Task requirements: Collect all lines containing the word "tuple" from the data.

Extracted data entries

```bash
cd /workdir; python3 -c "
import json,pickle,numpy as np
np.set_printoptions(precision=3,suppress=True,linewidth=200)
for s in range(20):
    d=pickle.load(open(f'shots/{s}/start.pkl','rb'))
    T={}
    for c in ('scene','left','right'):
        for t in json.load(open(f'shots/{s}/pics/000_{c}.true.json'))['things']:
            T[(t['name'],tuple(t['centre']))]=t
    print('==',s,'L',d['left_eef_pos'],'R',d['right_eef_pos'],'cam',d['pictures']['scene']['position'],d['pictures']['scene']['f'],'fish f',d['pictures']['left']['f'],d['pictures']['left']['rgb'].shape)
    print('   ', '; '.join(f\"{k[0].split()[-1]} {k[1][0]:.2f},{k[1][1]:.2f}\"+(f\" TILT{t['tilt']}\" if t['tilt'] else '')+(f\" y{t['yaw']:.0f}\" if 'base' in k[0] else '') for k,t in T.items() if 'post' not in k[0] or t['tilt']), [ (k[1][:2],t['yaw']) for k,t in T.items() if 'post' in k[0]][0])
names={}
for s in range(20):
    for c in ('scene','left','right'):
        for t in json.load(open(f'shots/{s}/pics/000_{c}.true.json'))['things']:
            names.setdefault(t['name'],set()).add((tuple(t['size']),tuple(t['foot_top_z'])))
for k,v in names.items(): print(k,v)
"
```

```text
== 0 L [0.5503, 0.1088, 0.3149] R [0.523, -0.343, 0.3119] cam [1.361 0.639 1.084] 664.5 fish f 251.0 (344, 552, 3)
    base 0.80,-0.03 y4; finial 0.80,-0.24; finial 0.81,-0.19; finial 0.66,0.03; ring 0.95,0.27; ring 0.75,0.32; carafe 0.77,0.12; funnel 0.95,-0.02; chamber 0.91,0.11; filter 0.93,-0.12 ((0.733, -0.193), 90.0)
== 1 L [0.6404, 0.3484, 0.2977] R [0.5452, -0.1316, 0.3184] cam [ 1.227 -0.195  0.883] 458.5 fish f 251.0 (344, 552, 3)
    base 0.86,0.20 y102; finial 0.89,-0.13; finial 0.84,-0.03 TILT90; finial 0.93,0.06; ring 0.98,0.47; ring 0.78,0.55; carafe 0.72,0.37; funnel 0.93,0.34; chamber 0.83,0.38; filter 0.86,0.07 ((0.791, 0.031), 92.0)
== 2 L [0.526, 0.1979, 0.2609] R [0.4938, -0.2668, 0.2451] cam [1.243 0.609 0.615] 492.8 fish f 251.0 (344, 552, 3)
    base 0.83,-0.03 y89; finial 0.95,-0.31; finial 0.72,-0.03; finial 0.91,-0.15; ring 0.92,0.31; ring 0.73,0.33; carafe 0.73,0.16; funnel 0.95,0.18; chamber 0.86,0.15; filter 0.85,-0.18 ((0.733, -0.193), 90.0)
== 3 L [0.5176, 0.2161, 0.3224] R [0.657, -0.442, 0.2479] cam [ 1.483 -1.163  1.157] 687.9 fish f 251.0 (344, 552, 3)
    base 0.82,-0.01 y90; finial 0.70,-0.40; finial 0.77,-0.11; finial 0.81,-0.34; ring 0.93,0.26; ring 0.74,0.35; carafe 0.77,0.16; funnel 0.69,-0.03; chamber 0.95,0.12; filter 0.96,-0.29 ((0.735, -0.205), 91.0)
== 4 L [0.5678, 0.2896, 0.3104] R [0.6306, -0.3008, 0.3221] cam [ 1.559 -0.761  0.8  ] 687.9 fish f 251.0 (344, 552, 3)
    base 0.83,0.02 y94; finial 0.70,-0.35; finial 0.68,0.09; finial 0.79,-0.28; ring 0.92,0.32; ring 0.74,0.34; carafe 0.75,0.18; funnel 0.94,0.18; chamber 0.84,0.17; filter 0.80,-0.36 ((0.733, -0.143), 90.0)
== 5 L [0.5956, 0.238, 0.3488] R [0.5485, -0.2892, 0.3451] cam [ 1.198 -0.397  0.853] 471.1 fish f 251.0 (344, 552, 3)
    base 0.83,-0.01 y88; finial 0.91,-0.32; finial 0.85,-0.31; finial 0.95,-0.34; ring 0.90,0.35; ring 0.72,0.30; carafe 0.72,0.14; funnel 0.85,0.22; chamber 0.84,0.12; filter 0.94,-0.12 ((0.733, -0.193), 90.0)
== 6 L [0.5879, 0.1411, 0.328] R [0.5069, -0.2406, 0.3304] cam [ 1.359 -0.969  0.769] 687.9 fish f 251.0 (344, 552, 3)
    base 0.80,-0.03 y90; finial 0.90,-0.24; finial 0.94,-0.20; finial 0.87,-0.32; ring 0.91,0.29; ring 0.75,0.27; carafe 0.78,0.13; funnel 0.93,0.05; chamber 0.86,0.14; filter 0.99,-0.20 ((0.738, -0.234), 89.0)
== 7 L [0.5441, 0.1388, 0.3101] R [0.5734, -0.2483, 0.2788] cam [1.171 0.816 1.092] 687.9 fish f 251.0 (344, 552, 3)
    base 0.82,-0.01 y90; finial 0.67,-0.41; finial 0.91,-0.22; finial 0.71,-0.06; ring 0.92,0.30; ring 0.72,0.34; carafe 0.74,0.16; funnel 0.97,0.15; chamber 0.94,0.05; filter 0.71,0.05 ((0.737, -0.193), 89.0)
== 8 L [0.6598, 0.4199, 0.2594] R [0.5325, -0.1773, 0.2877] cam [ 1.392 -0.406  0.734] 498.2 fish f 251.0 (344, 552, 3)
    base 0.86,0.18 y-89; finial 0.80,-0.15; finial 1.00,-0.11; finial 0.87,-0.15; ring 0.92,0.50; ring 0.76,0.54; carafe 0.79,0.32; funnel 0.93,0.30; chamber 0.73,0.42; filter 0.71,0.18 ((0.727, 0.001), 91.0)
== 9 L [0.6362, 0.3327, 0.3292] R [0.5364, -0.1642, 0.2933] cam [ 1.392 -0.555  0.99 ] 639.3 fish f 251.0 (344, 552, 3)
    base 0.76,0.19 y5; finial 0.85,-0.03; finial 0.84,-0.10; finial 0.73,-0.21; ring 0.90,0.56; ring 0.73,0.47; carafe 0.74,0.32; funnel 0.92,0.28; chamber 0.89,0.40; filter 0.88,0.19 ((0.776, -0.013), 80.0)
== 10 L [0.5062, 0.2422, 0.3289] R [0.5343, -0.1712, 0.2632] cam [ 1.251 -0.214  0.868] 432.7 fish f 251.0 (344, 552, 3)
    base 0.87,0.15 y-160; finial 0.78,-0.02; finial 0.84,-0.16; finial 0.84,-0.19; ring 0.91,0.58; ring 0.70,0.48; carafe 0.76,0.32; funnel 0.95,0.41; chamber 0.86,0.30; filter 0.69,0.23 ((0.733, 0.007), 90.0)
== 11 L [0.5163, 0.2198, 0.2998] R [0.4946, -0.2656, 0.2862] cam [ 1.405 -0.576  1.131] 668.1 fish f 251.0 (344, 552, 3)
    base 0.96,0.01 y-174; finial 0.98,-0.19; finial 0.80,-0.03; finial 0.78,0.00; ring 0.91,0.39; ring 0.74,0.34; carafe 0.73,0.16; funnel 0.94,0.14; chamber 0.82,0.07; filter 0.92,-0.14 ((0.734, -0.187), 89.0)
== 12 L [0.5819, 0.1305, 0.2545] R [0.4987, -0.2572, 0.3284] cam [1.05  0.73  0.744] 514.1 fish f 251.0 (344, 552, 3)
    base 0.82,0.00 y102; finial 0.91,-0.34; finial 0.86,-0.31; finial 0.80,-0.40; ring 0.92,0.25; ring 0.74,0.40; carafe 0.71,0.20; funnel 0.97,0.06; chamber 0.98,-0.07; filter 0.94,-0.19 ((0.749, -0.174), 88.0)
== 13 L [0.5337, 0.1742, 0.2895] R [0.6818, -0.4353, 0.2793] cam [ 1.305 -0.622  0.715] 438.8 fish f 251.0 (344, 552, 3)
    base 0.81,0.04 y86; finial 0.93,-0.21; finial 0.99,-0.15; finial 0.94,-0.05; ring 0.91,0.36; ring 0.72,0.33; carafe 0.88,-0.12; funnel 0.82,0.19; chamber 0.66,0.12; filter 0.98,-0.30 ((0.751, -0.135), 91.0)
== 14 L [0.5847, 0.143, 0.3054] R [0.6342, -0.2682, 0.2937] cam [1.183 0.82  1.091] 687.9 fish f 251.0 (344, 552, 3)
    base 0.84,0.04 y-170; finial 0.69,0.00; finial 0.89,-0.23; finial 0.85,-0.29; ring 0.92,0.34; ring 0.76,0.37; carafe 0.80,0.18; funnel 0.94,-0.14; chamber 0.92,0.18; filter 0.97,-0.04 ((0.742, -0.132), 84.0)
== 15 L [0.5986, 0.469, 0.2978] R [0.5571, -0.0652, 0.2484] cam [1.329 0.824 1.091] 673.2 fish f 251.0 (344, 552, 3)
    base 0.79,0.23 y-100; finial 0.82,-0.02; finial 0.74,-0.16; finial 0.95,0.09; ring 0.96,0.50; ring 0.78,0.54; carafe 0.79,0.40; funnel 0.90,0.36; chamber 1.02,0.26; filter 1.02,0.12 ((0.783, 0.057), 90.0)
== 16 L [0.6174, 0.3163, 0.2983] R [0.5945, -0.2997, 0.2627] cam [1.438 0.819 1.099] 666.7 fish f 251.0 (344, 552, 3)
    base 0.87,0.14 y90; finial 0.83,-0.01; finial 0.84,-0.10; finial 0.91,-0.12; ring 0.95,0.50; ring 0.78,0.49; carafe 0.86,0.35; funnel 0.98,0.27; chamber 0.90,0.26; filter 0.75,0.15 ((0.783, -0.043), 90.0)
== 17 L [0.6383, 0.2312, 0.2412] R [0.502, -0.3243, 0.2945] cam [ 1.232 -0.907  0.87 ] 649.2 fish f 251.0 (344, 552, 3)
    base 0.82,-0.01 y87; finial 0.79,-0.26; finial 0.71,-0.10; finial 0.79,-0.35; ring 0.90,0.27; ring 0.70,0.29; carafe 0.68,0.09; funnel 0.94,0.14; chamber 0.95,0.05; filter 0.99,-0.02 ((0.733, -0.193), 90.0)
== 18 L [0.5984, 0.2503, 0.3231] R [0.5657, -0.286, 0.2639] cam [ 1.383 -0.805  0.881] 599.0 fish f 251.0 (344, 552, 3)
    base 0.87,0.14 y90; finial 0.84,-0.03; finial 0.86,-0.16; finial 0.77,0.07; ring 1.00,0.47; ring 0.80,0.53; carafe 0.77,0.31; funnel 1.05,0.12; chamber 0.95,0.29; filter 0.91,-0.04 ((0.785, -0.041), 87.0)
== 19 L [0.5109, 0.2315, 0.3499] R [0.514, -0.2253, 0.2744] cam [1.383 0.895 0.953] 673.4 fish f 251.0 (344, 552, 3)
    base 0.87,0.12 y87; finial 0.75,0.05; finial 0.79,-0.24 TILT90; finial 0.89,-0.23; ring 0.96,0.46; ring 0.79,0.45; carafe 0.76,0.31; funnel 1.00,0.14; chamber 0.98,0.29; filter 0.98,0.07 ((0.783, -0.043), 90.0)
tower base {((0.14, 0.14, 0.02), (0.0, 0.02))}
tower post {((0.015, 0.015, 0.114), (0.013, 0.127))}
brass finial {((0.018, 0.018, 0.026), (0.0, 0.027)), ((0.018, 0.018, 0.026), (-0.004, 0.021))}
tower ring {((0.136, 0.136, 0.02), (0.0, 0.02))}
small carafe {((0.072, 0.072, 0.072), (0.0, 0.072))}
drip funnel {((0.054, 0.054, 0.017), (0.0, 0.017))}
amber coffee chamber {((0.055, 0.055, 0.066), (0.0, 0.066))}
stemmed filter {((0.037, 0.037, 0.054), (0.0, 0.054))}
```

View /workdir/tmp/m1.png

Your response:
            T[(t['name'],tuple(t['centre']))]=t
            names.setdefault(t['name'],set()).add((tuple(t['size']),tuple(t['foot_top_z'])))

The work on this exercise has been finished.